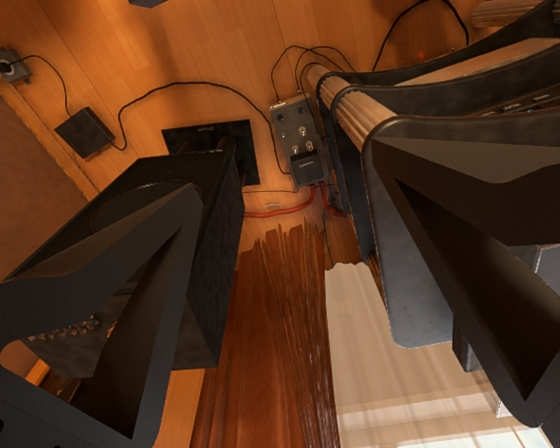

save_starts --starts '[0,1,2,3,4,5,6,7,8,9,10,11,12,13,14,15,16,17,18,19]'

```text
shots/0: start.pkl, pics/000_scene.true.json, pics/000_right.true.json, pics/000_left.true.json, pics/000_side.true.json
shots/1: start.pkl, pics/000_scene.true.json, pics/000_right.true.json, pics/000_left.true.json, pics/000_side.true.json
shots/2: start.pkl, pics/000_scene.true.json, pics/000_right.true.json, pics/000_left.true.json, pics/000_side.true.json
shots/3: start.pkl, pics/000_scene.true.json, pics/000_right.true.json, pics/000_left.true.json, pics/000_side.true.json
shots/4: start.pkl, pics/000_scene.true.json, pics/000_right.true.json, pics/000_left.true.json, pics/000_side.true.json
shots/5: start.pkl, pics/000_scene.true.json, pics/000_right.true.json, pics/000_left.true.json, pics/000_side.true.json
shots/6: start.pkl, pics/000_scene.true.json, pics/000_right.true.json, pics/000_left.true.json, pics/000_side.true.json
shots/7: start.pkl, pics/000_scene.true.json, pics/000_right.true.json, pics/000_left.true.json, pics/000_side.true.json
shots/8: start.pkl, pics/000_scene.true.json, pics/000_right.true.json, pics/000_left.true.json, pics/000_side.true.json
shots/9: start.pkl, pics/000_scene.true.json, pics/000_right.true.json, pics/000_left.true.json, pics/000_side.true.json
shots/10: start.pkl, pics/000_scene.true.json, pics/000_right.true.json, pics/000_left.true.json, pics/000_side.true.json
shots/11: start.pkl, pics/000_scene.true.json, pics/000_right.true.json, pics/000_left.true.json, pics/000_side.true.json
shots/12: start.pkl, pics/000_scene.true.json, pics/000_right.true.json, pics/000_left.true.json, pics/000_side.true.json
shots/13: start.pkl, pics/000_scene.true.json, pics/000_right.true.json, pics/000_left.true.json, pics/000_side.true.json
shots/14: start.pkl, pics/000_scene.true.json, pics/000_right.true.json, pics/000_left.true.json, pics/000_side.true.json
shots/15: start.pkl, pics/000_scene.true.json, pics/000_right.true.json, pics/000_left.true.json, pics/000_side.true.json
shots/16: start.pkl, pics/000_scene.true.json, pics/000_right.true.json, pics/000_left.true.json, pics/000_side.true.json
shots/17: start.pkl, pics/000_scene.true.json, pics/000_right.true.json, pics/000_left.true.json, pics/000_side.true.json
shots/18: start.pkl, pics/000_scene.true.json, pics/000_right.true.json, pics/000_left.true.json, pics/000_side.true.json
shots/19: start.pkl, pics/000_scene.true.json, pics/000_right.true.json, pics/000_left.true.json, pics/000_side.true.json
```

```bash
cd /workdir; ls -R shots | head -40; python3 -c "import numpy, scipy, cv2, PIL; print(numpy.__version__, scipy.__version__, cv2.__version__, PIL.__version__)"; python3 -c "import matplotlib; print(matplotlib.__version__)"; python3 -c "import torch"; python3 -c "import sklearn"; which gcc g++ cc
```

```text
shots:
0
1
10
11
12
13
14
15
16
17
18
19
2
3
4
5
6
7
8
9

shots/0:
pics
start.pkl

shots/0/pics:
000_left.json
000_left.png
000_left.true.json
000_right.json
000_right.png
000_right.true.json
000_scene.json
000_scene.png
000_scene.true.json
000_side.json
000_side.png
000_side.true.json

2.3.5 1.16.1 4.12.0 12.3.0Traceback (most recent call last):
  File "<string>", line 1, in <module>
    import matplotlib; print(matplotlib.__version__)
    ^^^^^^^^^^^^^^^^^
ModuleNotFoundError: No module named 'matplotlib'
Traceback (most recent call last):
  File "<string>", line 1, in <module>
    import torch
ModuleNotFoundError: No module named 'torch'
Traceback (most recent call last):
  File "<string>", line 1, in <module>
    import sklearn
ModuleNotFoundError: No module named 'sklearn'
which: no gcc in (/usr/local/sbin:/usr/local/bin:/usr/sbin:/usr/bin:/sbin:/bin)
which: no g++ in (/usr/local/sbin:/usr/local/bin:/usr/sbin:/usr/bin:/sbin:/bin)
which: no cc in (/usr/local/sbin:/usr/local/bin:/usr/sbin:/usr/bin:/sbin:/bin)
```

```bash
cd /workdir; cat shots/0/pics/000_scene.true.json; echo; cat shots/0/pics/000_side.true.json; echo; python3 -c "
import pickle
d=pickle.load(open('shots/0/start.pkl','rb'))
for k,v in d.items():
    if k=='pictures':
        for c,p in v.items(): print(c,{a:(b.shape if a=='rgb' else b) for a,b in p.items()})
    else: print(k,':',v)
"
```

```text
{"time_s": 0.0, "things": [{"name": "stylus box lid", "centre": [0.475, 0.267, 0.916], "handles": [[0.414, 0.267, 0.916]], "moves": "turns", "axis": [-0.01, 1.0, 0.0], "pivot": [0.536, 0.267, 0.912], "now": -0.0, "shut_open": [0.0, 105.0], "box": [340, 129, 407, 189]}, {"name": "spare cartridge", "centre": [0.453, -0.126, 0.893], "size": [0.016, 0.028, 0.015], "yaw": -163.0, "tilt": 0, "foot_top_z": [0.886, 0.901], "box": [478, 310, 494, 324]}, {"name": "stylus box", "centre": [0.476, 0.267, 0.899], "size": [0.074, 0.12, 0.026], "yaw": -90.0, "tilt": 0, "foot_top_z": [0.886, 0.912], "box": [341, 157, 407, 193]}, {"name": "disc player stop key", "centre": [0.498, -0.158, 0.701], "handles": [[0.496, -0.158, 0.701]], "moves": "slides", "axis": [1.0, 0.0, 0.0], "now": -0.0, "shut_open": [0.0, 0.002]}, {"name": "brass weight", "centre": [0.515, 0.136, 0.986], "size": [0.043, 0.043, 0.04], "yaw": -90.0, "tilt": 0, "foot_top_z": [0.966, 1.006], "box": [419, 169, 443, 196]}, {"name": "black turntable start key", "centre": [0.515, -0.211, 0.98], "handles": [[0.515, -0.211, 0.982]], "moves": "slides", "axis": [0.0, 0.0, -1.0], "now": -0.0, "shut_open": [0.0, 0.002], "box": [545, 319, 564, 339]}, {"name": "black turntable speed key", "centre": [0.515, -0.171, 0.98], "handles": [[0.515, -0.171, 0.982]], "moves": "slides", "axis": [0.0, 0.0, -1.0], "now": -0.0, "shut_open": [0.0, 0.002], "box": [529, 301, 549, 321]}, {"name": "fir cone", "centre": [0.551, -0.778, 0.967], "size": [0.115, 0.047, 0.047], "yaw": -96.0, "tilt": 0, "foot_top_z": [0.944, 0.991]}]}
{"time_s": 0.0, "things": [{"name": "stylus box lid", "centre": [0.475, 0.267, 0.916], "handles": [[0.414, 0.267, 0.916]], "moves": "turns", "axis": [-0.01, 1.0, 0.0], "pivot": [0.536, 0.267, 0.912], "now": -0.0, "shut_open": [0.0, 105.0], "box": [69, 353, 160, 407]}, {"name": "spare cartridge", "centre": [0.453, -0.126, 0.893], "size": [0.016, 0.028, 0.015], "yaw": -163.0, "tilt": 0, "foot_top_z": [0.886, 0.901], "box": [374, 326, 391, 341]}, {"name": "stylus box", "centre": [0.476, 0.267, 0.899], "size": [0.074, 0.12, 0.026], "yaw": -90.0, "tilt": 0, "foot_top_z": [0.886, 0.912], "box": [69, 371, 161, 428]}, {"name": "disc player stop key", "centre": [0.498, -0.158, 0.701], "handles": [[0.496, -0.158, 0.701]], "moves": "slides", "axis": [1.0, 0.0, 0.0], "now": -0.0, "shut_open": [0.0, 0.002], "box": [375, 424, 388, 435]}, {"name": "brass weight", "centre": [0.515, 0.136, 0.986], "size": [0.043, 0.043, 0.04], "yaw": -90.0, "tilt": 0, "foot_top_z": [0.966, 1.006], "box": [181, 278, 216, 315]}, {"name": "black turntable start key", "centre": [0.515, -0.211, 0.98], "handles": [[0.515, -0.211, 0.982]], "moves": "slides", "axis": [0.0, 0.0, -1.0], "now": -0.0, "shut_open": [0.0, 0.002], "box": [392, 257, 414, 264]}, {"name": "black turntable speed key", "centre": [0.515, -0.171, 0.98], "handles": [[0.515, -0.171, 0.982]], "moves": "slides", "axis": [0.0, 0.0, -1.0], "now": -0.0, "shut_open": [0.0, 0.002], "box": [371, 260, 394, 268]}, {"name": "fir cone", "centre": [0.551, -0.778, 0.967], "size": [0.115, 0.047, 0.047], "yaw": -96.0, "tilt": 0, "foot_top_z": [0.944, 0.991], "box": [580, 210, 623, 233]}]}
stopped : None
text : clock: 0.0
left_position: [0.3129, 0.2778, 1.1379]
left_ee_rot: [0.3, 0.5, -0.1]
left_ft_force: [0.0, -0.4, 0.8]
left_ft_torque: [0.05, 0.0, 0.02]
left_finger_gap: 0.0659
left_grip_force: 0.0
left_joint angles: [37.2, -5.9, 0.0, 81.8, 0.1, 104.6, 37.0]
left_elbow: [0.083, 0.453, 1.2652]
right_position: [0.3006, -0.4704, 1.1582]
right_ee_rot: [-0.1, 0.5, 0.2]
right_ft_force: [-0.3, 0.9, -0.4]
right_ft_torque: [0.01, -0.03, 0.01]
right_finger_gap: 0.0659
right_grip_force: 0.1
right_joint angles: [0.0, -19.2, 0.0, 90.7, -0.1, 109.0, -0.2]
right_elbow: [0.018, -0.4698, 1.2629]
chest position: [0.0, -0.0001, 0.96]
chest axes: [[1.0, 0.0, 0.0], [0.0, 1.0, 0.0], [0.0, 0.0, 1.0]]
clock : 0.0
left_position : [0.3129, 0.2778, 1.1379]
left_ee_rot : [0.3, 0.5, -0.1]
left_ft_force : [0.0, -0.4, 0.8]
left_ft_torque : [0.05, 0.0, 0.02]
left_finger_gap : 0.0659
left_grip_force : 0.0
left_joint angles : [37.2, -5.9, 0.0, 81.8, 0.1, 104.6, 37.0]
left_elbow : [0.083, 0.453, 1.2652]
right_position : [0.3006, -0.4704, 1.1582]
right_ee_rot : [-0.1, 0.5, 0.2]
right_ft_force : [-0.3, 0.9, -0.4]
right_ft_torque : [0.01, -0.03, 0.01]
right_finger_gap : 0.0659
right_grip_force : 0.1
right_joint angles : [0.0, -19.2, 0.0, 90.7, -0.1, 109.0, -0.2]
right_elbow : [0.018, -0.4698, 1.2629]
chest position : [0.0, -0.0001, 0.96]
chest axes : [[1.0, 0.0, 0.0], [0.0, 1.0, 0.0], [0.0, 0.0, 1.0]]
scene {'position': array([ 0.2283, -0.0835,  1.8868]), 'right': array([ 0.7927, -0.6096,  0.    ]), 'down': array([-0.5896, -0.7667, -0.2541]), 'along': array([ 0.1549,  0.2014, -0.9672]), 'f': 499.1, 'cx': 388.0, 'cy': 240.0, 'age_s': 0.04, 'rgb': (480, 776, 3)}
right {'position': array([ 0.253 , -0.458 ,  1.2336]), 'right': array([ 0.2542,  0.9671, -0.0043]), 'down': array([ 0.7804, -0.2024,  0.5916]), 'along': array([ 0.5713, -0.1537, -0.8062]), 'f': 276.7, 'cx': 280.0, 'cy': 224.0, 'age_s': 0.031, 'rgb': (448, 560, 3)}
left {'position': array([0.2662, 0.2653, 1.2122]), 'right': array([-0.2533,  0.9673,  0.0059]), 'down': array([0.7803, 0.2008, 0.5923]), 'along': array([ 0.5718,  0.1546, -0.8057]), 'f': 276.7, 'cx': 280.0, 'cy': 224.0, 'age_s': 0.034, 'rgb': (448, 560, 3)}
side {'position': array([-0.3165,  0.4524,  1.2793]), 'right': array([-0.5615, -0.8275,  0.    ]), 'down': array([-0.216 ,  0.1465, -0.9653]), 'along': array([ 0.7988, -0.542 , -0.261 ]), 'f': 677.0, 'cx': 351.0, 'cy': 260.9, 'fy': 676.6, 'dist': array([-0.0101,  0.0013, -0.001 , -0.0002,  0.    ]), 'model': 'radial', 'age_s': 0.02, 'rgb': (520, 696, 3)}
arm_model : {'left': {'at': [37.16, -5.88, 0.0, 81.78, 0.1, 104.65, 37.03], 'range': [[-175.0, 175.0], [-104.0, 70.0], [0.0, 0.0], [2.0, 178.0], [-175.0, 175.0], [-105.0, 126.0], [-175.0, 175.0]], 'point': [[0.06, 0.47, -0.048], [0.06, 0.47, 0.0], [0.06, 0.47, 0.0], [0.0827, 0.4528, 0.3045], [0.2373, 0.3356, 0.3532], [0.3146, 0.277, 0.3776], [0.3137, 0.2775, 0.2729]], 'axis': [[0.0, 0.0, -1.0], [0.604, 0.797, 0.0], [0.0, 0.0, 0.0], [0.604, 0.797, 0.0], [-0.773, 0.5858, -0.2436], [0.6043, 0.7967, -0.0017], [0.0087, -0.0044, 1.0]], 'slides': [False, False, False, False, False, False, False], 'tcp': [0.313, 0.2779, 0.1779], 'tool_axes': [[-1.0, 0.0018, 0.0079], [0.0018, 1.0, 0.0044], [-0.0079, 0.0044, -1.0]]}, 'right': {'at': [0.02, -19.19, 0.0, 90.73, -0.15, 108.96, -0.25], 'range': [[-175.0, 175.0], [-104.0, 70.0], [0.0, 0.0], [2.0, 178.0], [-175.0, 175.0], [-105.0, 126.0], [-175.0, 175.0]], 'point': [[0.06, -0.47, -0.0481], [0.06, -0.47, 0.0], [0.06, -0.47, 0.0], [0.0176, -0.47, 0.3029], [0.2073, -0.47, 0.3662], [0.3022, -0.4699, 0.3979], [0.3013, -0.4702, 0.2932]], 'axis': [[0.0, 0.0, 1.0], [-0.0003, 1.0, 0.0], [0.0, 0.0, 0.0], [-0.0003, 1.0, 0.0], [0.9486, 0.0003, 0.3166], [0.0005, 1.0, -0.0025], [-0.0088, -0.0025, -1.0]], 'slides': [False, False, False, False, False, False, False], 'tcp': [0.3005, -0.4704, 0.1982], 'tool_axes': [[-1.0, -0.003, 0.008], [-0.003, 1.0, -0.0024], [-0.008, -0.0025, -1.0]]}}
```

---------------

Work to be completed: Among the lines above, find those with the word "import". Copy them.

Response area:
cd /workdir; ls -R shots | head -40; python3 -c "import numpy, scipy, cv2, PIL; print(numpy.__version__, scipy.__version__, cv2.__version__, PIL.__version__)"; python3 -c "import matplotlib; print(matplotlib.__version__)"; python3 -c "import torch"; python3 -c "import sklearn"; which gcc g++ cc
    import matplotlib; print(matplotlib.__version__)
    import torch
    import sklearn
import pickle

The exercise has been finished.